Siete con cuarenta y dos antes del meridiano. De un sobresalto, en mi casa, alguien me despierta con su grito.
Incendio en la cárcel de Quillota
escucho decir. Me despierto, me levanto y me informo mientras pienso y deseo que sean más que ochenta y tres los fallecidos, que por asfixia, calor, u otro motivo, cada uno, habría de producir un rito fúnebre en los días venideros. Que mueran en mayor cantidad y proporción que el 8 de diciembre de 2010 en el incendio de la cárcel de San Miguel, me digo. Ni la muerte de mil reos justifica medio minuto de descanso de un alma como la mía, pero estoy aquí, ahora, escribiendo estas líneas. Indago. Espero encontrar en la prensa una interminable lista de fallecidos confirmados; no la encuentro. Busco listas de desaparecidos; sigo sin resultados. No pierdo la esperanza de que fallezcan al menos el uno por ciento de los reos de la cárcel de manera de justificar mi inesperado y desagradable despertar. Podrían desaparecer todos ellos y, aún así, seguir existiendo, sin más, todos los componentes de cada una de sus familias. Sigo sin justificar mi abrupto despertar más que con la espontánea creación de estas líneas. Unas escritas sin tabúes, represiones, intereses o ambiciones más que el simple hecho de escribir.

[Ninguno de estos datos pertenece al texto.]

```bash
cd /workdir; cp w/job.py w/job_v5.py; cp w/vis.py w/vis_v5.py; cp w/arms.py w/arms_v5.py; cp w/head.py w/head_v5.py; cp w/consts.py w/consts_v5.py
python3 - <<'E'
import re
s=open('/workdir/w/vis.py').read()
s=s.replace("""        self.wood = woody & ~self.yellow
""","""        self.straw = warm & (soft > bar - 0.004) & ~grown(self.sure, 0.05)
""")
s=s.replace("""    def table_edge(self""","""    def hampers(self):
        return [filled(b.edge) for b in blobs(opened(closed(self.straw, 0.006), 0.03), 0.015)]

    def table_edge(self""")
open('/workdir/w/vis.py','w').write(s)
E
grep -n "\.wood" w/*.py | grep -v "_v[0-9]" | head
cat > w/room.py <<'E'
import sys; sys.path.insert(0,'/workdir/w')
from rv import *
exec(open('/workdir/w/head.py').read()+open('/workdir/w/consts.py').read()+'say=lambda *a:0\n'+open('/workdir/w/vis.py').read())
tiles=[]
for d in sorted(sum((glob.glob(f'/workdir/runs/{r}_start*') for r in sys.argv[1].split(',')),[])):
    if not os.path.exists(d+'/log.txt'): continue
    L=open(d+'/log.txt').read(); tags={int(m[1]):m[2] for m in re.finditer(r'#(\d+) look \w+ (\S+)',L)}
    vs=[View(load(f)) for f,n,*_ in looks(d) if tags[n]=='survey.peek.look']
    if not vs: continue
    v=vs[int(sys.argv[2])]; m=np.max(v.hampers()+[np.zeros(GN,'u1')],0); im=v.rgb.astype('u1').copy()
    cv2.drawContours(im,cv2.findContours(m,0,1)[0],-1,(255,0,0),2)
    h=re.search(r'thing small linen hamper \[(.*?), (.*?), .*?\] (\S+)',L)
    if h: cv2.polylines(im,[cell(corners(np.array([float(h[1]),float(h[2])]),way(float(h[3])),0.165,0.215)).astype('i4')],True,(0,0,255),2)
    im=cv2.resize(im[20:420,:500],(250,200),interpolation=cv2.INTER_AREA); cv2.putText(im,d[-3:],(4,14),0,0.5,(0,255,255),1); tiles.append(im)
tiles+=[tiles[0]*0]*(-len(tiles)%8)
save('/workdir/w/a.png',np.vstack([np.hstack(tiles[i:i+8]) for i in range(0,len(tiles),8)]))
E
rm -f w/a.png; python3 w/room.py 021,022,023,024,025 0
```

En mentes limitadas y llenas de tabués, resentimientos, envidias, prejuicios, cánones sociales e insulsas reprimendas religiosas, en mentes que muy extrañamente han leído siquiera el manual de Carreño o algo de Marcela Paz, quizás esto cause estupor, rubor en la faz de más de uno. ¡Y ay del mí!, si no había menos que esperar. Debo ser el único que en este mundo desea no vivir siquiera cerca de una cárcel, que desea no llegar a conocer reo alguno en su vida o que, se avergonzaría de llegar a tener siquiera el más mínimo, vago y despreciable nexo social con uno de ellos.